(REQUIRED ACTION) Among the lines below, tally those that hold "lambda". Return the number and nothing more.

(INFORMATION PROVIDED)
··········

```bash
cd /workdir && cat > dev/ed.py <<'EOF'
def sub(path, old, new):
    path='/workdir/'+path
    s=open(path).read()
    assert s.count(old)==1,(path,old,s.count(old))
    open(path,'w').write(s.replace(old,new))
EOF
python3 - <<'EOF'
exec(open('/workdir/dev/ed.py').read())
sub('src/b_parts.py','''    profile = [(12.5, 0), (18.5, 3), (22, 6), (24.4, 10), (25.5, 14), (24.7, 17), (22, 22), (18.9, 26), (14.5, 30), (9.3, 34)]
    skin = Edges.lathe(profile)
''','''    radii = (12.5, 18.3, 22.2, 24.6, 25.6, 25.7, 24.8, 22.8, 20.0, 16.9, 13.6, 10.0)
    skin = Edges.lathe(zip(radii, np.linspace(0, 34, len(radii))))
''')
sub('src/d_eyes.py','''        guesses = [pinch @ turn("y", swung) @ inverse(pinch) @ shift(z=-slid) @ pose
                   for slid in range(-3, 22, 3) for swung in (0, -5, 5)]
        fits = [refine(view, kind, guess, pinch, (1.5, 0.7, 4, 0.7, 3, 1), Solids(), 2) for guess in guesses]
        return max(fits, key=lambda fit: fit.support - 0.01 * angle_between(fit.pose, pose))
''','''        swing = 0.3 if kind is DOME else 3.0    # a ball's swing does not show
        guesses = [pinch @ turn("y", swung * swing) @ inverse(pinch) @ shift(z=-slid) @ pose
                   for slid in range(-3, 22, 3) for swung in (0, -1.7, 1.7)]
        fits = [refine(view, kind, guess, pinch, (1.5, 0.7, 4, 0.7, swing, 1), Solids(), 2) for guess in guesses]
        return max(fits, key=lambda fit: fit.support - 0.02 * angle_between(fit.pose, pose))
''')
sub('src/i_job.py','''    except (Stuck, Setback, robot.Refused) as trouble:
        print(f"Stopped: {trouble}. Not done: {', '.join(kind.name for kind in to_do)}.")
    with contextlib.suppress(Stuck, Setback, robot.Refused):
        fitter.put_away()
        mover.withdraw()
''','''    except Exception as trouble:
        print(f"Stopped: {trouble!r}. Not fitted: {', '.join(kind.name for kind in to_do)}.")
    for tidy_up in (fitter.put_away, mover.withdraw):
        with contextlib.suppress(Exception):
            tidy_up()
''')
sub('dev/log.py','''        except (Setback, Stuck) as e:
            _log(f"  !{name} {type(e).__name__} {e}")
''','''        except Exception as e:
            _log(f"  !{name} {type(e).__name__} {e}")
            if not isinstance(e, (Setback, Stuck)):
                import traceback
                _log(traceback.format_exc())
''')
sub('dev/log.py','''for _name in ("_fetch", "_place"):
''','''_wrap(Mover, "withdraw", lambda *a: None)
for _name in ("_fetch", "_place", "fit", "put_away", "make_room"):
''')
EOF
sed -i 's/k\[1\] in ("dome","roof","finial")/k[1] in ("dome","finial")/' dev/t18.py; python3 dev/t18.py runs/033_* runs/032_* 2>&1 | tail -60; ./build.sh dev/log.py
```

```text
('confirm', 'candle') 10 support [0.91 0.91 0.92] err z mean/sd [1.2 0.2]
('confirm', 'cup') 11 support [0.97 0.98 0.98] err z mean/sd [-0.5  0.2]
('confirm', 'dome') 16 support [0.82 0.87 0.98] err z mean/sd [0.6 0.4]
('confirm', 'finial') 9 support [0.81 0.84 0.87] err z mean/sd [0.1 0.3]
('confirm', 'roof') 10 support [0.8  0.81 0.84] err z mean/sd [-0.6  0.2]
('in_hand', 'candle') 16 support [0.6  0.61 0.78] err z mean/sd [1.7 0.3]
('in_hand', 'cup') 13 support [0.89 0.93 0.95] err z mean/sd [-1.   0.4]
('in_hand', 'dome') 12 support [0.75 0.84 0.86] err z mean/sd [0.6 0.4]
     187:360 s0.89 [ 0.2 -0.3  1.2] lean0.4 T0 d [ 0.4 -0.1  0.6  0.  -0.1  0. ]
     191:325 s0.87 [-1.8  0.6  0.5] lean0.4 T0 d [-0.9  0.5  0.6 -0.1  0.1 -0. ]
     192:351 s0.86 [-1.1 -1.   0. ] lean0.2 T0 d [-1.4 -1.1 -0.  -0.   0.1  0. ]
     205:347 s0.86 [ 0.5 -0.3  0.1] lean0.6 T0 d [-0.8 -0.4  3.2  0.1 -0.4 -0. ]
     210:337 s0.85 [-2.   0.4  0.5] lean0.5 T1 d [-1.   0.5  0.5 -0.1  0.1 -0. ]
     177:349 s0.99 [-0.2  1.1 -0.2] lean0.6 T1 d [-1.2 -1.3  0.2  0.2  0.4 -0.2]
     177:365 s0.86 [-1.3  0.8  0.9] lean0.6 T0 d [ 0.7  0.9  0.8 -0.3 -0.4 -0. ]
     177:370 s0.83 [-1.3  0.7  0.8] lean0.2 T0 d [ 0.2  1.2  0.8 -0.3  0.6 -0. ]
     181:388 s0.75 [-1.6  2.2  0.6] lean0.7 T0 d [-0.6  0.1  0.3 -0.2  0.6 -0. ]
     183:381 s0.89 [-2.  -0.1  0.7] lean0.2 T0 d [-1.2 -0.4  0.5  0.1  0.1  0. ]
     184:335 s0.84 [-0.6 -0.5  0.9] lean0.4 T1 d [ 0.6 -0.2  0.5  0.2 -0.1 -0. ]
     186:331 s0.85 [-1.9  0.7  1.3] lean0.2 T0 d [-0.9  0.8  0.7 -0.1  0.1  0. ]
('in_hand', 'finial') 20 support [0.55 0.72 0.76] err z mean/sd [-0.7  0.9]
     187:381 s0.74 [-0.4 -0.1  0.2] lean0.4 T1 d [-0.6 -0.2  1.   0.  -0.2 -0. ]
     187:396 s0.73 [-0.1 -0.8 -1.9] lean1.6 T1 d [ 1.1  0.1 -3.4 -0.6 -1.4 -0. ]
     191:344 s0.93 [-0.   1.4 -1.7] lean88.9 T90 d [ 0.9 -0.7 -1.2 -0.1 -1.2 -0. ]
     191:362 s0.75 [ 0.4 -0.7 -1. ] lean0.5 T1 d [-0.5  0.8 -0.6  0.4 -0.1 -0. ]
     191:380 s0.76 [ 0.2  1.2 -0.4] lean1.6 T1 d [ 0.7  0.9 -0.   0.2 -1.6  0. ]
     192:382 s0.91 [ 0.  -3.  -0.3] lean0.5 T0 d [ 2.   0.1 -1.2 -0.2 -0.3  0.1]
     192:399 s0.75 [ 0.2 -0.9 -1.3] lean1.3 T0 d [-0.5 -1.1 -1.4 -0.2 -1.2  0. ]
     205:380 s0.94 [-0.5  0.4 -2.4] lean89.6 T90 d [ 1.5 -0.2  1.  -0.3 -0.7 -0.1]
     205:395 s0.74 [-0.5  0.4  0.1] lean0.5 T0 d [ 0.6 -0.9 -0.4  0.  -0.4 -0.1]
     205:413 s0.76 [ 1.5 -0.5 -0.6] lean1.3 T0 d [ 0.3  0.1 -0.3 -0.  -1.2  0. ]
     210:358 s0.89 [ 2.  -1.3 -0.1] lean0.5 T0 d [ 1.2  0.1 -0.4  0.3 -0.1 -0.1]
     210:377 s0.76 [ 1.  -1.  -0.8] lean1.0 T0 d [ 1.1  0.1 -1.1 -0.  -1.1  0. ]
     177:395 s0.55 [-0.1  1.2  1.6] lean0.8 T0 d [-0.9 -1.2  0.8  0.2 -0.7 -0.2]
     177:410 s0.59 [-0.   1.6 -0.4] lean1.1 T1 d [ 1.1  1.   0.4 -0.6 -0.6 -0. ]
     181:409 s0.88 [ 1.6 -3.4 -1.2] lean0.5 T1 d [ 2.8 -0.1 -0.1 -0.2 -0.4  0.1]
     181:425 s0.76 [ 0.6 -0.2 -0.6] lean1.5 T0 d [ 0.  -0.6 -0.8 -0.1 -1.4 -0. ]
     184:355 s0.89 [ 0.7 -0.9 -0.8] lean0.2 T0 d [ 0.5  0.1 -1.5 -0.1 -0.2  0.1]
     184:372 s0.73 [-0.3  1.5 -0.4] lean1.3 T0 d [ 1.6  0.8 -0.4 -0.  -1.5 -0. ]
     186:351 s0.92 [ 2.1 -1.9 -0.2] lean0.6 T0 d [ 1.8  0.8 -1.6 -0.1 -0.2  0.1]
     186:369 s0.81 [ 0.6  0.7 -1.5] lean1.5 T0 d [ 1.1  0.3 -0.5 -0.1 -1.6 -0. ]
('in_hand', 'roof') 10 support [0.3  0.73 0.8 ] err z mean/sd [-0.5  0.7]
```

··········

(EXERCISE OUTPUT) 3